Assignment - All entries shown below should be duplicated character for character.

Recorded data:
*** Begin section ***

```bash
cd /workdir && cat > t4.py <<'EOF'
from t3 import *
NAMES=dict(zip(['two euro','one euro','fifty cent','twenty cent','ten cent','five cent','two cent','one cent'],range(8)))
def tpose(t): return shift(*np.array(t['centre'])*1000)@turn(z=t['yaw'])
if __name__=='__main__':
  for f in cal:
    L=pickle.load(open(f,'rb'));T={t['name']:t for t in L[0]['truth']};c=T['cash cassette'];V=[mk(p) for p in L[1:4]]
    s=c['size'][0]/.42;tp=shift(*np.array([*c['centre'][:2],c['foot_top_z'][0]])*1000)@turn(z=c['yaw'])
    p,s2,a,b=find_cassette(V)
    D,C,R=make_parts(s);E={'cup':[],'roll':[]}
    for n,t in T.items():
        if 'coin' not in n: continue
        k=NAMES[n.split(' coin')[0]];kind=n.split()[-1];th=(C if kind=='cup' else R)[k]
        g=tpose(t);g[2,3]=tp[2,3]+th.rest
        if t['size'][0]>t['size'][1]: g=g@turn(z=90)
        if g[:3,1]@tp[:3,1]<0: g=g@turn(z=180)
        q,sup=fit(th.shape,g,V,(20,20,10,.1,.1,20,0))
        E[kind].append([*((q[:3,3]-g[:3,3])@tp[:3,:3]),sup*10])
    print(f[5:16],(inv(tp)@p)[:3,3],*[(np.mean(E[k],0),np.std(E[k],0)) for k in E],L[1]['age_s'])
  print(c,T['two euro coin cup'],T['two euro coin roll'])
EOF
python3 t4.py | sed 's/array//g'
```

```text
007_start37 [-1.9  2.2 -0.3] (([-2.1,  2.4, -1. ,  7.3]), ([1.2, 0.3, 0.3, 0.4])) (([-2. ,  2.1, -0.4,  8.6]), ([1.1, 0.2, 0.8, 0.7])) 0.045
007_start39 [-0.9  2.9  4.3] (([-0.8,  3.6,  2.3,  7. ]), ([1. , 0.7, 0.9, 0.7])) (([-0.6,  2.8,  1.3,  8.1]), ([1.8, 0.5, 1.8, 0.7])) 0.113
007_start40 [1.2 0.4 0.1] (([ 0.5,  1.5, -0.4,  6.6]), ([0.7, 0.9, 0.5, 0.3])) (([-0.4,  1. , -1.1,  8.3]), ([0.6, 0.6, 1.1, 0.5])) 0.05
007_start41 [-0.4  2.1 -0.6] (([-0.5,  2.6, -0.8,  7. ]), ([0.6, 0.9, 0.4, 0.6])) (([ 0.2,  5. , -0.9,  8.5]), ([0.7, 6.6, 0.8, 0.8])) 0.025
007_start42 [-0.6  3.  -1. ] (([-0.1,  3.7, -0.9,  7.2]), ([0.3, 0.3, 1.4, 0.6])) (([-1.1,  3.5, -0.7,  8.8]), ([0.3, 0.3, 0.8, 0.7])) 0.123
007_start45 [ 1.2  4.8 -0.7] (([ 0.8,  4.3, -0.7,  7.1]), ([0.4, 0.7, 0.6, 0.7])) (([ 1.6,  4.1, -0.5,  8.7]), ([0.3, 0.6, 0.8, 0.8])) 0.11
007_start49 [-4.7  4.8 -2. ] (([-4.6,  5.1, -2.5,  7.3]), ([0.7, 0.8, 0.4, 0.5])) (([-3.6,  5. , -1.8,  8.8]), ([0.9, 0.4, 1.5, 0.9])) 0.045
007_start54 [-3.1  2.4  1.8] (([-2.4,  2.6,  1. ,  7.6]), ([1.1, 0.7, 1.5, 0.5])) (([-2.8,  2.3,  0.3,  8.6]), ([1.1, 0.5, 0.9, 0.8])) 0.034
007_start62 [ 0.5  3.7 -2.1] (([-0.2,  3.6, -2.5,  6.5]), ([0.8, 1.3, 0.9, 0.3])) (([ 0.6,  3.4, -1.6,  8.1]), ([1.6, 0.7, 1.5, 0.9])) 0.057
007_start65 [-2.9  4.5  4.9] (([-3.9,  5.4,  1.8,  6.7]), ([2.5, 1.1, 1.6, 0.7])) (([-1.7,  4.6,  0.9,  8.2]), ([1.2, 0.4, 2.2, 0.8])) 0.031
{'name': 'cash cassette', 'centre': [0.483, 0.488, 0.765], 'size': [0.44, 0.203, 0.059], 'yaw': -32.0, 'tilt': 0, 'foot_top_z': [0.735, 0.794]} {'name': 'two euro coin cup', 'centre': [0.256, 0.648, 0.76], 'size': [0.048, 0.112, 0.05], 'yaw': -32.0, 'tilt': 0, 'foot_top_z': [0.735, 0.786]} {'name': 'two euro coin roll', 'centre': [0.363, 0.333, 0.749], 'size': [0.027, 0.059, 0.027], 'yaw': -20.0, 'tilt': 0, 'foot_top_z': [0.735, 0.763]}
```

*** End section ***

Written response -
```bash
cd /workdir && cat > t4.py <<'EOF'
from t3 import *
NAMES=dict(zip(['two euro','one euro','fifty cent','twenty cent','ten cent','five cent','two cent','one cent'],range(8)))
def tpose(t): return shift(*np.array(t['centre'])*1000)@turn(z=t['yaw'])
if __name__=='__main__':
  for f in cal:
    L=pickle.load(open(f,'rb'));T={t['name']:t for t in L[0]['truth']};c=T['cash cassette'];V=[mk(p) for p in L[1:4]]
    s=c['size'][0]/.42;tp=shift(*np.array([*c['centre'][:2],c['foot_top_z'][0]])*1000)@turn(z=c['yaw'])
    p,s2,a,b=find_cassette(V)
    D,C,R=make_parts(s);E={'cup':[],'roll':[]}
    for n,t in T.items():
        if 'coin' not in n: continue
        k=NAMES[n.split(' coin')[0]];kind=n.split()[-1];th=(C if kind=='cup' else R)[k]
        g=tpose(t);g[2,3]=tp[2,3]+th.rest
        if t['size'][0]>t['size'][1]: g=g@turn(z=90)
        if g[:3,1]@tp[:3,1]<0: g=g@turn(z=180)
        q,sup=fit(th.shape,g,V,(20,20,10,.1,.1,20,0))
        E[kind].append([*((q[:3,3]-g[:3,3])@tp[:3,:3]),sup*10])
    print(f[5:16],(inv(tp)@p)[:3,3],*[(np.mean(E[k],0),np.std(E[k],0)) for k in E],L[1]['age_s'])
  print(c,T['two euro coin cup'],T['two euro coin roll'])
EOF
python3 t4.py | sed 's/array//g'
```

```text
007_start37 [-1.9  2.2 -0.3] (([-2.1,  2.4, -1. ,  7.3]), ([1.2, 0.3, 0.3, 0.4])) (([-2. ,  2.1, -0.4,  8.6]), ([1.1, 0.2, 0.8, 0.7])) 0.045
007_start39 [-0.9  2.9  4.3] (([-0.8,  3.6,  2.3,  7. ]), ([1. , 0.7, 0.9, 0.7])) (([-0.6,  2.8,  1.3,  8.1]), ([1.8, 0.5, 1.8, 0.7])) 0.113
007_start40 [1.2 0.4 0.1] (([ 0.5,  1.5, -0.4,  6.6]), ([0.7, 0.9, 0.5, 0.3])) (([-0.4,  1. , -1.1,  8.3]), ([0.6, 0.6, 1.1, 0.5])) 0.05
007_start41 [-0.4  2.1 -0.6] (([-0.5,  2.6, -0.8,  7. ]), ([0.6, 0.9, 0.4, 0.6])) (([ 0.2,  5. , -0.9,  8.5]), ([0.7, 6.6, 0.8, 0.8])) 0.025
007_start42 [-0.6  3.  -1. ] (([-0.1,  3.7, -0.9,  7.2]), ([0.3, 0.3, 1.4, 0.6])) (([-1.1,  3.5, -0.7,  8.8]), ([0.3, 0.3, 0.8, 0.7])) 0.123
007_start45 [ 1.2  4.8 -0.7] (([ 0.8,  4.3, -0.7,  7.1]), ([0.4, 0.7, 0.6, 0.7])) (([ 1.6,  4.1, -0.5,  8.7]), ([0.3, 0.6, 0.8, 0.8])) 0.11
007_start49 [-4.7  4.8 -2. ] (([-4.6,  5.1, -2.5,  7.3]), ([0.7, 0.8, 0.4, 0.5])) (([-3.6,  5. , -1.8,  8.8]), ([0.9, 0.4, 1.5, 0.9])) 0.045
007_start54 [-3.1  2.4  1.8] (([-2.4,  2.6,  1. ,  7.6]), ([1.1, 0.7, 1.5, 0.5])) (([-2.8,  2.3,  0.3,  8.6]), ([1.1, 0.5, 0.9, 0.8])) 0.034
007_start62 [ 0.5  3.7 -2.1] (([-0.2,  3.6, -2.5,  6.5]), ([0.8, 1.3, 0.9, 0.3])) (([ 0.6,  3.4, -1.6,  8.1]), ([1.6, 0.7, 1.5, 0.9])) 0.057
007_start65 [-2.9  4.5  4.9] (([-3.9,  5.4,  1.8,  6.7]), ([2.5, 1.1, 1.6, 0.7])) (([-1.7,  4.6,  0.9,  8.2]), ([1.2, 0.4, 2.2, 0.8])) 0.031
{'name': 'cash cassette', 'centre': [0.483, 0.488, 0.765], 'size': [0.44, 0.203, 0.059], 'yaw': -32.0, 'tilt': 0, 'foot_top_z': [0.735, 0.794]} {'name': 'two euro coin cup', 'centre': [0.256, 0.648, 0.76], 'size': [0.048, 0.112, 0.05], 'yaw': -32.0, 'tilt': 0, 'foot_top_z': [0.735, 0.786]} {'name': 'two euro coin roll', 'centre': [0.363, 0.333, 0.749], 'size': [0.027, 0.059, 0.027], 'yaw': -20.0, 'tilt': 0, 'foot_top_z': [0.735, 0.763]}
```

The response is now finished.